But where are the frogs?

People have said to me, You seem to like frogs.
They keep jumping into your poems.

— Norman MacCaig, My last word on frogs (1981)

The SQA have just released, to the inevitable fanfare of complaints, the list of Scottish set texts for National 5 English (the qualification previously known as Standard Grade). I’m not a school English teacher, so I’m in a poor position to comment on the teaching or assessment implications of their choice — and the SQA do make it clear that “a central consideration… was the suitability of texts for assessment purposes”, not some absurd definition of absolute literary merit. What does tempt me to an opinion is the welcome return of Norman MacCaig to the poetry list. It’s a sensible if unsurprising selection of poets (along with MacCaig we have Carol Ann Duffy, Edwin Morgan and Jackie Kay), and someone has evidently listened to some teachers at some point in the process. The choice of six poems from the eight hundred or so in MacCaig’s published output was always going to be difficult, though, and I can’t help feeling slightly puzzled in places.

First up we have Assisi [written 1964; first published in Surroundings, 1966]. This had to be included: atypical as it may be of MacCaig’s work both in its setting and its subject matter, it’s both an eminently teachable poem and, I feel, a key poem for anyone in search of recurrent themes in MacCaig’s poetry. Similarly uncontroversial, I think, is Aunt Julia [1967; Rings on a Tree, 1968], with its engaging images and hints at social and linguistic themes. I think both these poems have been in the syllabus in the past and have gone down well. (My sympathy for those who’ve taught them repeatedly for 20 years or more and would have liked a change, but just try teaching basic calculus over the same timescale and see which you’d prefer…)

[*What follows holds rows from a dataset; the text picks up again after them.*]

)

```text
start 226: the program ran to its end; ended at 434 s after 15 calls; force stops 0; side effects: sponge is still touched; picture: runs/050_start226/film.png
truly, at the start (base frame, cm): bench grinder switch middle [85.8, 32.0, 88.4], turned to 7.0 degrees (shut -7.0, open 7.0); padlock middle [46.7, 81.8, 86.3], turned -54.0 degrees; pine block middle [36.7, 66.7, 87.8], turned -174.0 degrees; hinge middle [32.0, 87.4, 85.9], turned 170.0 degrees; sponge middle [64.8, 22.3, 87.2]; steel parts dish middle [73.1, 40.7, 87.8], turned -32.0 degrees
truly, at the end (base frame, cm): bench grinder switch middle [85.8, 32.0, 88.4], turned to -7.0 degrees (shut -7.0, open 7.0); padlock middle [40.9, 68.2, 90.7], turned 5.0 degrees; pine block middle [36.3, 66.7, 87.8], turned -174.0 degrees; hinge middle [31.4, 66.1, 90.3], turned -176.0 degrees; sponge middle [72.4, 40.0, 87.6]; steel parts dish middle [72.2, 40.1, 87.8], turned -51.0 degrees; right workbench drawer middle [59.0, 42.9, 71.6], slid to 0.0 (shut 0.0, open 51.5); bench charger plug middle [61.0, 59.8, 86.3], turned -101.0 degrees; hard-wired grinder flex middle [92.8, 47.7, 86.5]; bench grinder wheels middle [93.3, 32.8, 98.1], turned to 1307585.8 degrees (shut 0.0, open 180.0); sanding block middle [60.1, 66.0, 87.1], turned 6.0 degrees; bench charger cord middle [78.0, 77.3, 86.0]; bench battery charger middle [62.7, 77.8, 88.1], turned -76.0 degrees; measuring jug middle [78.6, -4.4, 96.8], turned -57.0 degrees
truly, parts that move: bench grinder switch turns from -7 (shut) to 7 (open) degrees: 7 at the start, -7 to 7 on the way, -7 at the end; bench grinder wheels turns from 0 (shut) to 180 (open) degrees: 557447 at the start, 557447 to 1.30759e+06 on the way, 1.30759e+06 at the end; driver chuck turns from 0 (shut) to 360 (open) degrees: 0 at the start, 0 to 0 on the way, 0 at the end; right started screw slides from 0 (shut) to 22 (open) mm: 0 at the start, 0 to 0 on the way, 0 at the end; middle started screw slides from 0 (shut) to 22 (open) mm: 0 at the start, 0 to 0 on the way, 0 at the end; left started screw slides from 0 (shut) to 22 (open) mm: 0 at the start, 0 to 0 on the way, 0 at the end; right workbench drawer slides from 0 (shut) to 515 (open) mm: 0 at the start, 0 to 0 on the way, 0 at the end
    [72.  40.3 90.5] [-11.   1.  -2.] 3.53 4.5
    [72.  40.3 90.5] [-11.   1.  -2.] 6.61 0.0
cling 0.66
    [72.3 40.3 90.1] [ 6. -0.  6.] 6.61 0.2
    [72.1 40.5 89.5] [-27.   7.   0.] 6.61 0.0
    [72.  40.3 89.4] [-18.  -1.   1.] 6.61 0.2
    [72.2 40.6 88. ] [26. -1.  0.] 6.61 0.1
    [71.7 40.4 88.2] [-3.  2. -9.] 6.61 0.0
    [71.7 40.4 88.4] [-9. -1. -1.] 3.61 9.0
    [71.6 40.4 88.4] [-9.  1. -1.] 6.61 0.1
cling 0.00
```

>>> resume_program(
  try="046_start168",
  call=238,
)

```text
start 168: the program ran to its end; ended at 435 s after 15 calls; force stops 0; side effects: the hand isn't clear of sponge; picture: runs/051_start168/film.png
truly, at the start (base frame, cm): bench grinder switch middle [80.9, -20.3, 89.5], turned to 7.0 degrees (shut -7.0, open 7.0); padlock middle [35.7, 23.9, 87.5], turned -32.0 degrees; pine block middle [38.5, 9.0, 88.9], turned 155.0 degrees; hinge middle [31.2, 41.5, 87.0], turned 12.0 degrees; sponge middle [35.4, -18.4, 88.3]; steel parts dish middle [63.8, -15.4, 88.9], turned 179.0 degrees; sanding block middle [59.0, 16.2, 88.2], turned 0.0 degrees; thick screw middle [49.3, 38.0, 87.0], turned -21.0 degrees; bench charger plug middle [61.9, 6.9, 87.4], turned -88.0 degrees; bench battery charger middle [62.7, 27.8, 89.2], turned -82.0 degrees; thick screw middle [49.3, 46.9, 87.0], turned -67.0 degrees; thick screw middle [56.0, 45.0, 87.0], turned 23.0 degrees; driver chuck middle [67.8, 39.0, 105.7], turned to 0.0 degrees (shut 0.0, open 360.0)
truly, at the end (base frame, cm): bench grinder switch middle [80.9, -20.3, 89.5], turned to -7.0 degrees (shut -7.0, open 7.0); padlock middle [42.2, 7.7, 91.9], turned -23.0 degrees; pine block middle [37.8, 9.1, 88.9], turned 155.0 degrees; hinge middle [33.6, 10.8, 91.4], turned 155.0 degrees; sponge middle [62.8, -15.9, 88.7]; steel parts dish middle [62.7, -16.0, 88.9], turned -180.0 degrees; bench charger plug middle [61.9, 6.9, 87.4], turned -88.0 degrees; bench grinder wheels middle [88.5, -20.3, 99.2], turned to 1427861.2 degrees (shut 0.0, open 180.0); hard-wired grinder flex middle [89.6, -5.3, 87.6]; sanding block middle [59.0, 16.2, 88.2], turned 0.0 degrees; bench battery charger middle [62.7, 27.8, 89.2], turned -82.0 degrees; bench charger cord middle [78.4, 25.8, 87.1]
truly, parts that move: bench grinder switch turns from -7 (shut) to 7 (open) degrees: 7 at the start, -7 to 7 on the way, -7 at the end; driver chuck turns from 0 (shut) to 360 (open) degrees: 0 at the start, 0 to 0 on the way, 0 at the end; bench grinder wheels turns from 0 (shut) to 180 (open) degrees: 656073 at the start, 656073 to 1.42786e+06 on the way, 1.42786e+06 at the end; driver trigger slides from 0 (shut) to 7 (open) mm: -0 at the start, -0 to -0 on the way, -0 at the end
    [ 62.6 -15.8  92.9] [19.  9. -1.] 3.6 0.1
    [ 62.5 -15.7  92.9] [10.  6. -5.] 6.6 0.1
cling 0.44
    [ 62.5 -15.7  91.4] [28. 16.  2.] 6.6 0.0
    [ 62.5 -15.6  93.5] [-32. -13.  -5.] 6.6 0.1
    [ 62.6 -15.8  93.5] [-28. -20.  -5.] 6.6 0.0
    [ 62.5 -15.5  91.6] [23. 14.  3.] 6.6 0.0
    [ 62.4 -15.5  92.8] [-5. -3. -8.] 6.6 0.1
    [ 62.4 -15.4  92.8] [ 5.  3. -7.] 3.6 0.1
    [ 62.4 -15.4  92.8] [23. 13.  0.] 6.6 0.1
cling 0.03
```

Basking shark [1967; A Man in My Position, 1969] struck me as a slightly odd representative of the nature and animal poems. The description is vivid, but I’ve never quite been convinced by the first line of the last stanza (“So who’s the monster? The thought made me grow pale”), which seems just a little bit forced by the rhyme scheme (“Sail after sail / The tall fin slid away, and then the tail”). Maybe the question will spark some good classroom discussions, but it seems to me to be one of MacCaig’s less deft treatments of the relationship between humanity and nature. Sounds of the day [1965; Surroundings, 1966] also surprised me a little, but it’s a fine poem and deserves its inclusion for that striking final conceit (“a bangle of ice round the wrist”) — which for some reason always reminds me vaguely of Donne, maybe for the ingenuity and maybe just for his “bracelet of bright hair about the bone”.

That leaves Visiting hour [Rings on a Tree, 1968] and Memorial [1971; Collected Poems, 1985]. From the timing, these are both presumably about the death of MacCaig’s sister Frances in 1968 [see Alasdair Macrae’s Norman MacCaig, chapter 1], and it may be significant that the poet seemed less keen to publish them. Visiting hour appeared in the 1985 and the 1990 Collected Poems, but doesn’t appear in the posthumous The Poems of Norman MacCaig (2006), suggesting that he left some instructions to this effect. Meanwhile, Memorial was left for fourteen years and five collections before appearing in the first Collected Poems. Could MacCaig have suspected that both these poems were the sort it’s more necessary to write than to share? In any case, Memorial deserves its place in the canon, and it’s not unrepresentative of the death-haunted later poems. I’m much less sure about Visiting hour, simply as a poem — it’s always struck me as slightly too stream-of-consciousness, and perhaps lacking the inner discipline that MacCaig’s classically-trained mind demanded [see The Poems of Norman MacCaig, xli].

What concerns me a little about the list overall is the general impression it gives of the poet. There’s plenty of MacCaig the elegist, of MacCaig the creator of metaphors, and of MacCaig the sharp-eyed detector of insincerity or injustice. What there seems to be little of is MacCaig the “lucky man” who felt himself “bombarded with things that are loveable” [both quotations from The Poems of Norman MacCaig, xlvi-xlvii]. This was the aspect of MacCaig that I first fell for as a teenager: the man who wrote poems like Frogs, or Goat, or Drifter, or One of the many days, and all those other wonderful vivid glimpses of Assynt that end up glowing inside your memory. It was later, as I read more poems and more deeply, that the “weight of sadness” in his left hand became apparent, and came to seem the necessary balance to the “weight of joy” in his right hand [Equilibrist, 1978; The Equal Skies, 1980].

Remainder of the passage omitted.